Suhaizan Faris Shazani, Mohd Taib Aizat, Taha Mohd Raihan, Hasbollah Dayang Zulaika Abang, Ibrahim Aniza, Dan Mohd Firdaus Md, Satyanaga Alfrendo
Department of Civil Engineering, Faculty of Engineering & Built Environment, Universiti Kebangsaan Malaysia, Selangor, Malaysia.
Megaconsult Sdn. Bhd. Pusat Bandar Wangsa Maju, Kuala Lumpur, Malaysia.
PLoS One. 2025 Jan 10;20(1):e0316488. doi: 10.1371/journal.pone.0316488. eCollection 2025.

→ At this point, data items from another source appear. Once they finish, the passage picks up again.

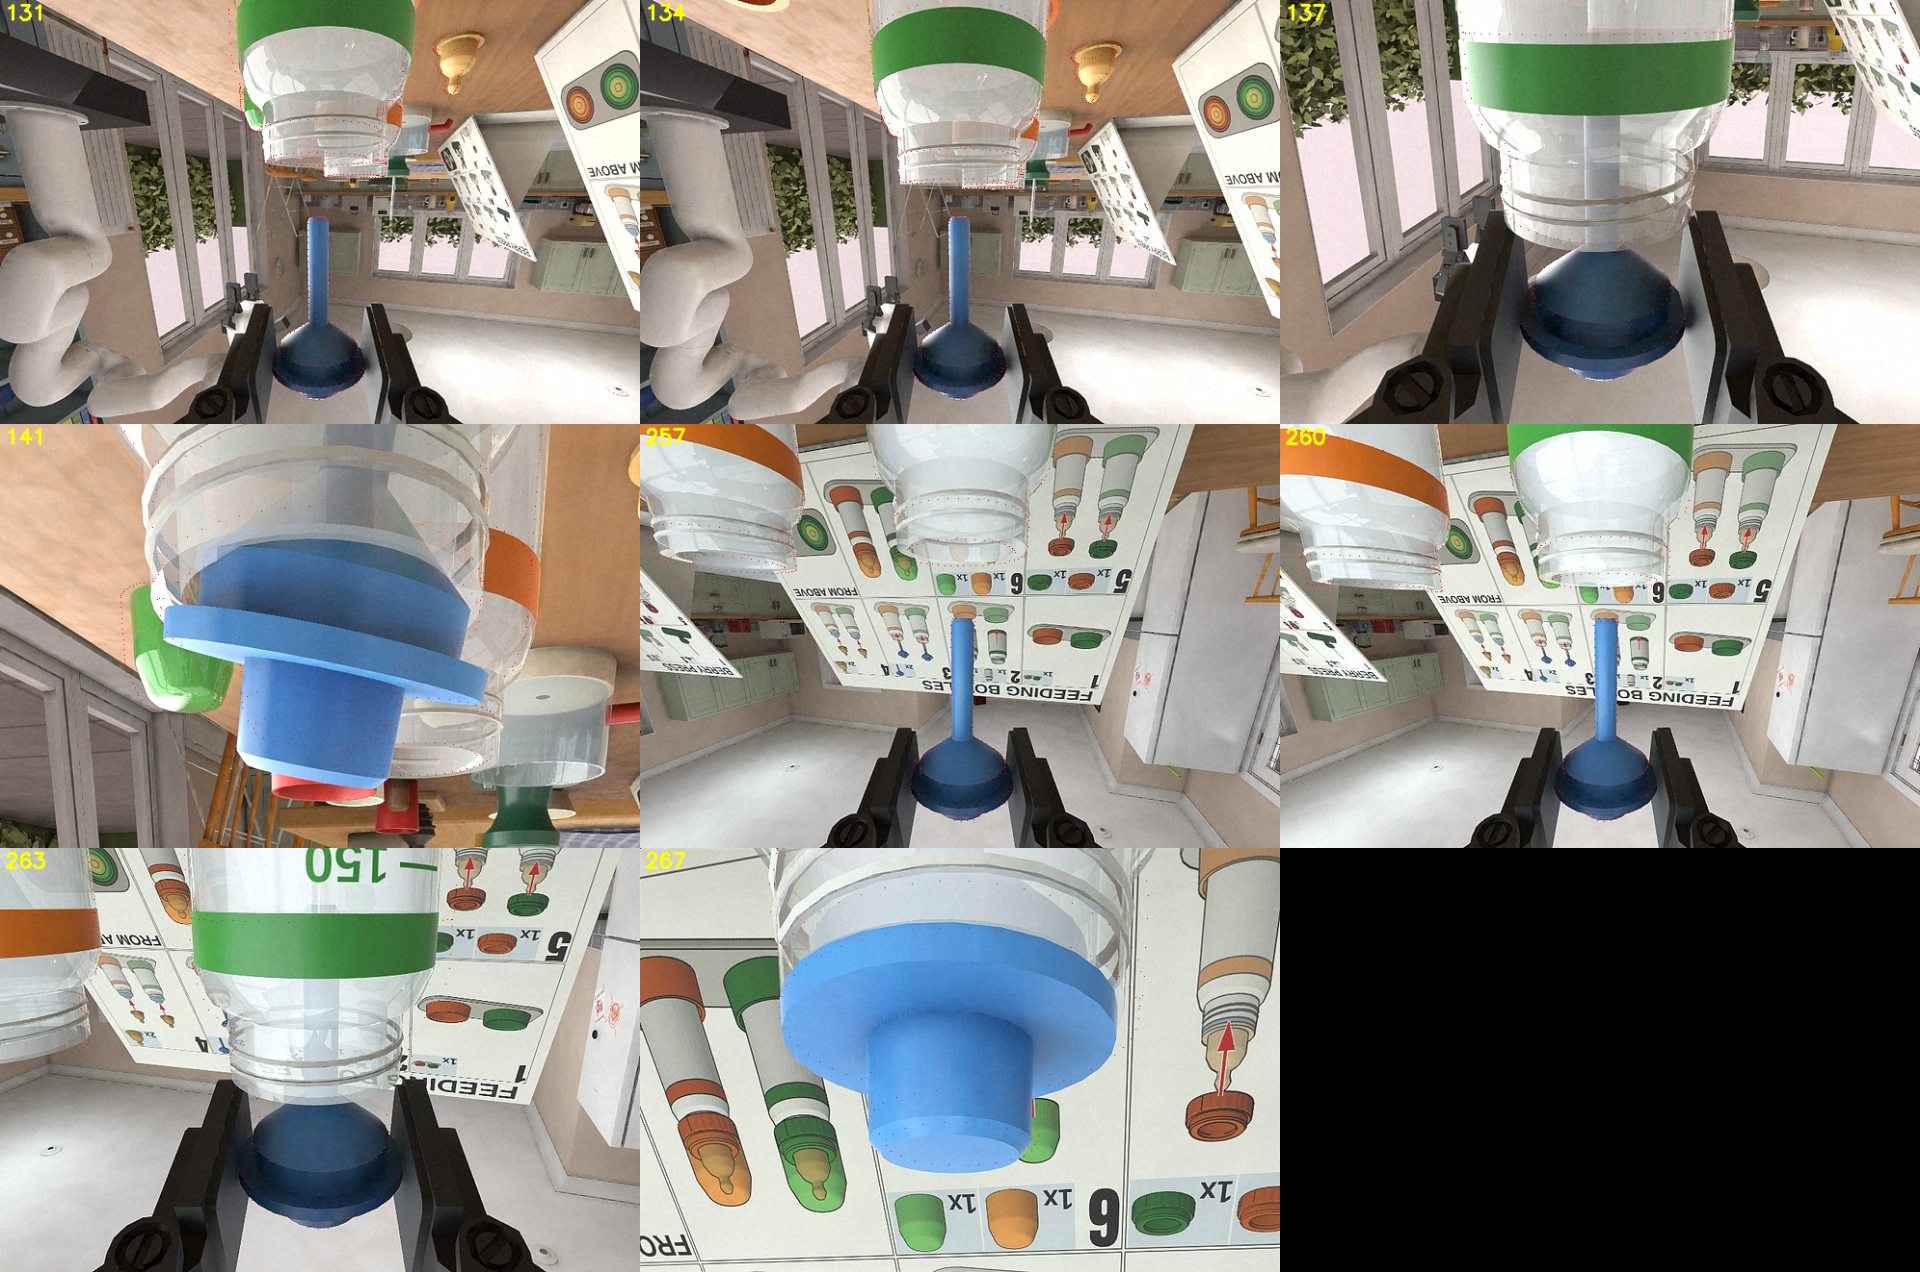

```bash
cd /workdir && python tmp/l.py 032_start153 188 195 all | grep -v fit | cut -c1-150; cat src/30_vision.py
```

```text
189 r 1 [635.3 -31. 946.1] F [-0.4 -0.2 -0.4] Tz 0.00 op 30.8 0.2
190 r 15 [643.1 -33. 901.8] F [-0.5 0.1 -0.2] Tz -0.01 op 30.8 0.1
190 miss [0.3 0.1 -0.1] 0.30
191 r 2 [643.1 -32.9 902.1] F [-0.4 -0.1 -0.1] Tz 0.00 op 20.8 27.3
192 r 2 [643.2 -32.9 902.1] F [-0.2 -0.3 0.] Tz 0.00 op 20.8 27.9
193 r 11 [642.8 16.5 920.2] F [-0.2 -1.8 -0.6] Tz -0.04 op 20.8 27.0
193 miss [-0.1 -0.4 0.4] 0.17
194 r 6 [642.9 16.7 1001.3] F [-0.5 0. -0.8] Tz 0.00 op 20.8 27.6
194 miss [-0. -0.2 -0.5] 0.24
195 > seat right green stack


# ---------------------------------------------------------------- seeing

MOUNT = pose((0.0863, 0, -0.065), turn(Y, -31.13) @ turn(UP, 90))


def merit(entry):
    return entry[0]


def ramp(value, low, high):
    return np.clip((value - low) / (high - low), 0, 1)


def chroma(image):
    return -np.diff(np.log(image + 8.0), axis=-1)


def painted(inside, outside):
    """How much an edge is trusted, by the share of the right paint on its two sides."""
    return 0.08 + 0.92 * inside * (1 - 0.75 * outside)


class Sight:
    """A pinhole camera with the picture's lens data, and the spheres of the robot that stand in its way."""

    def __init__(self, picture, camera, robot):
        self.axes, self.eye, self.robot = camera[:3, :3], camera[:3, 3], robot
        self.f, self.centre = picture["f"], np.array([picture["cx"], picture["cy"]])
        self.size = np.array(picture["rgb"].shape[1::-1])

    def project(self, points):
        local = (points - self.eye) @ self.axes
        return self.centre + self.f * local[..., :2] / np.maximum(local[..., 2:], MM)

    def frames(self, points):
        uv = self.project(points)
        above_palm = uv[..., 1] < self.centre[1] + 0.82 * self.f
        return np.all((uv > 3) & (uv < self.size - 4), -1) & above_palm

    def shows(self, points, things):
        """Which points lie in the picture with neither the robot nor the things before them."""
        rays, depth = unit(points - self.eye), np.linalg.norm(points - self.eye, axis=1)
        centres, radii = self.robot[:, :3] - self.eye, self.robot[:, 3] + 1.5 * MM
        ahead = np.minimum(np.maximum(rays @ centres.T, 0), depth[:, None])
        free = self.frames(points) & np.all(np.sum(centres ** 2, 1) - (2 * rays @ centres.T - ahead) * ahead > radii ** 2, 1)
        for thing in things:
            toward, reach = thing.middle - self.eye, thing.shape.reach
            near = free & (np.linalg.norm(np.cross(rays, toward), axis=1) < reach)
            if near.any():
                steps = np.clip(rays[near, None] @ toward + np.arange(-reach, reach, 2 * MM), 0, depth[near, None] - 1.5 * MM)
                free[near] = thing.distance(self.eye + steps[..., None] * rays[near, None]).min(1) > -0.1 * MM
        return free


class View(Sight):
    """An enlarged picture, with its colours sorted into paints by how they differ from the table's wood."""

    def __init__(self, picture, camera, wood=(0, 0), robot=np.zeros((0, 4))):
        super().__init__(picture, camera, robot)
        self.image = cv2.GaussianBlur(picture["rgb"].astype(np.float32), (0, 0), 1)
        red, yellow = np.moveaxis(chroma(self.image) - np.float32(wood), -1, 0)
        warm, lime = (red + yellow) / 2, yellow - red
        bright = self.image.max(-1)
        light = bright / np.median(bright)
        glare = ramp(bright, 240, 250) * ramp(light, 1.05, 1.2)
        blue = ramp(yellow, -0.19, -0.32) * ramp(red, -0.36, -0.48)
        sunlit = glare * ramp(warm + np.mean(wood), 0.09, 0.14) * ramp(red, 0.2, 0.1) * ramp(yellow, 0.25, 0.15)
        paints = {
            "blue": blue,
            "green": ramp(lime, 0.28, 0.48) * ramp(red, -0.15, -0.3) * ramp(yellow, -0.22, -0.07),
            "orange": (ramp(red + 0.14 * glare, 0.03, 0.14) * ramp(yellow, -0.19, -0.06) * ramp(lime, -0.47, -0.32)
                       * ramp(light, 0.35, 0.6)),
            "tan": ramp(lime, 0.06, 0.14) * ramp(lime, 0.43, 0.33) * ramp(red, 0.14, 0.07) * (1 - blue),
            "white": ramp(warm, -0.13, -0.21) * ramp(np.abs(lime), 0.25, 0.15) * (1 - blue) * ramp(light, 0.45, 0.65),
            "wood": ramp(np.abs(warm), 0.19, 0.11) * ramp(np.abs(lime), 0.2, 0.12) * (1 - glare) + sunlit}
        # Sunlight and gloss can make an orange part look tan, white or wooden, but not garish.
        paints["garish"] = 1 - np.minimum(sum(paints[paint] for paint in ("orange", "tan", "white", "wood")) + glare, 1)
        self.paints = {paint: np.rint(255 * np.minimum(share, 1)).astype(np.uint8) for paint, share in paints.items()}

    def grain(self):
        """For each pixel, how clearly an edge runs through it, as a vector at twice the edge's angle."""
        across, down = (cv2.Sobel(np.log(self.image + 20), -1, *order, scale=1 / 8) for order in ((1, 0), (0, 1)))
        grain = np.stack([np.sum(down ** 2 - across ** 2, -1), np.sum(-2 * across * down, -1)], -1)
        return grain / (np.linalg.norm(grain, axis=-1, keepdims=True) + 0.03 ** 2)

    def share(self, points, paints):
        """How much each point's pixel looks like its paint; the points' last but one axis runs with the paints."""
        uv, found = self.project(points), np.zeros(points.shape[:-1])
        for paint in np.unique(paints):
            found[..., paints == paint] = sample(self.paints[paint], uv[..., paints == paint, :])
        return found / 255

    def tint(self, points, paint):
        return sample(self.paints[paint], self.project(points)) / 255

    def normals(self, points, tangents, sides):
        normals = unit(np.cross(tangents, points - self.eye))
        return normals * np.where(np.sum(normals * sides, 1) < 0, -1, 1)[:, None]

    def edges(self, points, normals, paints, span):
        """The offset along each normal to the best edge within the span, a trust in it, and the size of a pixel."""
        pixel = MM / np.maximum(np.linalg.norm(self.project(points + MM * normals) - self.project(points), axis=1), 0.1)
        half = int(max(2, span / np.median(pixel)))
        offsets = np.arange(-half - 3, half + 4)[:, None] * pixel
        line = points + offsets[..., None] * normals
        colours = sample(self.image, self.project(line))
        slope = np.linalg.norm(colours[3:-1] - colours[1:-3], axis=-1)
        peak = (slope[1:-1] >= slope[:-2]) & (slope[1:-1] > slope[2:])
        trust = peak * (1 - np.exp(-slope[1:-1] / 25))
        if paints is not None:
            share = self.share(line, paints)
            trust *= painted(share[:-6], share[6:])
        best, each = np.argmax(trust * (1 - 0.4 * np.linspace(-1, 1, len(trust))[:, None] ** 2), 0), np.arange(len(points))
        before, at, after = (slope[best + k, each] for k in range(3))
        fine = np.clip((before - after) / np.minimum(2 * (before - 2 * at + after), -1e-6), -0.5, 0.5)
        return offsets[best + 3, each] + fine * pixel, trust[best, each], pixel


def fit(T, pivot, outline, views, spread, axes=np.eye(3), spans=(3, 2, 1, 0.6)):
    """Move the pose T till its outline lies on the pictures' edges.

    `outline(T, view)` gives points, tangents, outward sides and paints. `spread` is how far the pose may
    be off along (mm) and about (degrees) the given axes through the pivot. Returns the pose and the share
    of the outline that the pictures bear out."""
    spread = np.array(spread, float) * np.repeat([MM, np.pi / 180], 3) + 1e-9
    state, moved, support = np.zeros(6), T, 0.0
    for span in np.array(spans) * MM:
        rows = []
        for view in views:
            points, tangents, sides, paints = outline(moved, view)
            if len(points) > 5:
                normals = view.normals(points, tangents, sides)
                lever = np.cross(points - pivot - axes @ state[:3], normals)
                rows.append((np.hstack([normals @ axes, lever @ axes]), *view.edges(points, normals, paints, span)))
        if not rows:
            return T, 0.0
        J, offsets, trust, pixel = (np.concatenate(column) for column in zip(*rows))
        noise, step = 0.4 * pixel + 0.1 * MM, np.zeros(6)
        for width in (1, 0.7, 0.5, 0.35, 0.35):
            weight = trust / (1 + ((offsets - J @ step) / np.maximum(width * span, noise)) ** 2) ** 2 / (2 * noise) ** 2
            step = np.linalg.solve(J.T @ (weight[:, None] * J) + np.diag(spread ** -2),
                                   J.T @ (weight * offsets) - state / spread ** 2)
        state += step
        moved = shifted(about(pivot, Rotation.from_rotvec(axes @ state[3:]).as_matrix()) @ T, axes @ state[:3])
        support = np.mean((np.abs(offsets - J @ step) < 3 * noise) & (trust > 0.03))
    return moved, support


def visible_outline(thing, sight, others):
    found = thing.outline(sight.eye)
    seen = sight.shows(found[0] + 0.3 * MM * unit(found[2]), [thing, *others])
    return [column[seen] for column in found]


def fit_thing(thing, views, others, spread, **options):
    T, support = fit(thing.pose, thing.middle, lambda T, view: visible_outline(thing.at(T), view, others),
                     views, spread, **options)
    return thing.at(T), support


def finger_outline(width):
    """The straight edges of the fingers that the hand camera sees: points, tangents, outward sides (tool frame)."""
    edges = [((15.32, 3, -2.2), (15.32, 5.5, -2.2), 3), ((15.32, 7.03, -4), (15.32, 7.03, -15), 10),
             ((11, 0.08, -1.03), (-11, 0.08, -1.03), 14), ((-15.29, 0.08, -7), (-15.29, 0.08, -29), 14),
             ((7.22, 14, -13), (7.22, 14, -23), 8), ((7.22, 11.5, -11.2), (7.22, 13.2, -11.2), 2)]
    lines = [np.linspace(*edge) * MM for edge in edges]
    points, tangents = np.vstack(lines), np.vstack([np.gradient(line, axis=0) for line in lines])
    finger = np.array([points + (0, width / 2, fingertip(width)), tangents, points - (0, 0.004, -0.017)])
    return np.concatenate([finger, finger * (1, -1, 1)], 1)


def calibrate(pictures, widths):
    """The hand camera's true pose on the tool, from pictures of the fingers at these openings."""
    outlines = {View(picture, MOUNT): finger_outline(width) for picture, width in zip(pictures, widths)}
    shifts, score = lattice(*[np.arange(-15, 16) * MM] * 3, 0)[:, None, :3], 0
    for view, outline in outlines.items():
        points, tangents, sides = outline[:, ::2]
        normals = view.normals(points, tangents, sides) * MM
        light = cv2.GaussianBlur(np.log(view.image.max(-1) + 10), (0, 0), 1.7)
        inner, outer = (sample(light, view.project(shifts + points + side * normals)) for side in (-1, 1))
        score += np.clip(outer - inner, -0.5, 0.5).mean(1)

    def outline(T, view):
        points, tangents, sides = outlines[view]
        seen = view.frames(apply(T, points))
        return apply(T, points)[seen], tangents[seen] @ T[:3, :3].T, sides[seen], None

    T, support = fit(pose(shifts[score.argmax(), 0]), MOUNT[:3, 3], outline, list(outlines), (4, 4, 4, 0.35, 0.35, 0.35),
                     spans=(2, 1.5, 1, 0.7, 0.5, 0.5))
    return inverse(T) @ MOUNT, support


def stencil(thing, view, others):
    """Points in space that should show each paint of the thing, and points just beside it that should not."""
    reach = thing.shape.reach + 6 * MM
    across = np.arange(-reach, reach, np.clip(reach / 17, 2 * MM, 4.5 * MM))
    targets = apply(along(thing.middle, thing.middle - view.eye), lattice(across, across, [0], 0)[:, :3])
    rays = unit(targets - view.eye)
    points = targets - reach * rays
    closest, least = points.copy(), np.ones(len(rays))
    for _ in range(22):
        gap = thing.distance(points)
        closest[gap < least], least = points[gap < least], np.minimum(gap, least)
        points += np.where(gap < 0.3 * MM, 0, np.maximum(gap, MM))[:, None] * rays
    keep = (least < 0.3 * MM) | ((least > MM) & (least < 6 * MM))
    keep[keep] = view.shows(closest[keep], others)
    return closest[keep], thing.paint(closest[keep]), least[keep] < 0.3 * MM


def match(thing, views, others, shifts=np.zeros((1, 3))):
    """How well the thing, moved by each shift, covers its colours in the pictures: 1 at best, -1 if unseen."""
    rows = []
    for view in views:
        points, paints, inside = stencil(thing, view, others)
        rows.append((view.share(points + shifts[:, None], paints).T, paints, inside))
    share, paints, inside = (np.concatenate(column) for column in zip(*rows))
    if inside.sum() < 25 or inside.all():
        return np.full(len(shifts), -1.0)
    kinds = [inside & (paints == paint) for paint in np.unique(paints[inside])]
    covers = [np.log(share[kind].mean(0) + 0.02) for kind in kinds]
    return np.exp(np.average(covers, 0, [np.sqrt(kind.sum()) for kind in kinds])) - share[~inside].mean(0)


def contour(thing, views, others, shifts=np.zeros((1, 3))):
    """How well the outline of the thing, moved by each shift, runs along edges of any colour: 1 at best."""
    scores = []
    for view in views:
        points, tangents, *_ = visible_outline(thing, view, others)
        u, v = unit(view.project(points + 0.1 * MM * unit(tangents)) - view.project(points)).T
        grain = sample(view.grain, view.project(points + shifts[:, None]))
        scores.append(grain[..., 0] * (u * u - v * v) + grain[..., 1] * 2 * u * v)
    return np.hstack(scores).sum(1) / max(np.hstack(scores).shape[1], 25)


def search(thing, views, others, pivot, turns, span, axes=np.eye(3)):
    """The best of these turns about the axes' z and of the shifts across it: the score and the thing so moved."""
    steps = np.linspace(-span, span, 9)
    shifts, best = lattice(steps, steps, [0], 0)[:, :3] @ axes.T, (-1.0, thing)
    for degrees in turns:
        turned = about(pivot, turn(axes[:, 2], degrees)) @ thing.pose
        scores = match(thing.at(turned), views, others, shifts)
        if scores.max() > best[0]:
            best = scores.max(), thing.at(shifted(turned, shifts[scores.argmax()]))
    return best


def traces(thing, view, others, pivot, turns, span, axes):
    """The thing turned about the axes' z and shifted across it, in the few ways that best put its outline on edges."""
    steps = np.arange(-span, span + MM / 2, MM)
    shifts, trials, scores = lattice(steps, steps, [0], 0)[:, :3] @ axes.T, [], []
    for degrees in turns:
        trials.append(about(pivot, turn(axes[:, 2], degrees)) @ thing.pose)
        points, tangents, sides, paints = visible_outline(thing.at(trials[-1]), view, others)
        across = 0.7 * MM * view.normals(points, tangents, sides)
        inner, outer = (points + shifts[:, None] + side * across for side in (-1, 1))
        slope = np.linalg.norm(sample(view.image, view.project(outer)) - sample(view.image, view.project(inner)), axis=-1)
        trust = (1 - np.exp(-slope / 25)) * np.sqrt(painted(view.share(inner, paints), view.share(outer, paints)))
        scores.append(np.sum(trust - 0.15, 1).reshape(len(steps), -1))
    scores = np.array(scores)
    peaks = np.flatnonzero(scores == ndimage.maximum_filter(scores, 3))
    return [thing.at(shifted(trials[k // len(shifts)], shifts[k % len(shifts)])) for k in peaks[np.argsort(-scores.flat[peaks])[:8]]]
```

Rainfall-induced landslides are a frequent geohazard for tropical regions with prevalent residual soils and year-round rainy seasons. The water infiltration into unsaturated soil can be analyzed using the soil-water characteristic curve (SWCC) and permeability function which can be used to monitor and predict incoming landslides, showing the necessity of selecting the appropriate model parameter while fitting the SWCC model. This paper presents a set of data from six different sections of the studied slope at varying depths that are used to test the performance of three SWCC models, the van Genuchten-Mualem (vG-M), Fredlund-Xing (F-X) and Gardner (G). The dataset is obtained from field monitoring of the studied slope, over a duration of 6 months. The study discovered that the van Genuchten-Mualem model provided the best estimation based on RMSE and evaluation metric, R2 followed by Fredlund and Xing, and Gardner, however, the difference between them is minor. The R2 obtained varies as the value at the crest with 1.0 m depth has a mean of 0.44, the lowest among the overall data fitted but it also has the best RMSE value with a mean of 0.00473. Whereas the location mid-section at a depth of 1.0 m has the highest R2 with a mean of 0.97, and an average value of RMSE of 0.0145 which is the middle of the group that was fitted. This indicates that R2 measurement for model performance relies highly on the dispersion of the variables collected. The dispersion of the data set is mainly due to the sensors' inability to detect effectively at exceedingly high matric suction and zero matric suction. The investment in improving the equipment's precision will boost reliability and reduce the number of assumptions as the data is collected from the site rather than laboratory testing.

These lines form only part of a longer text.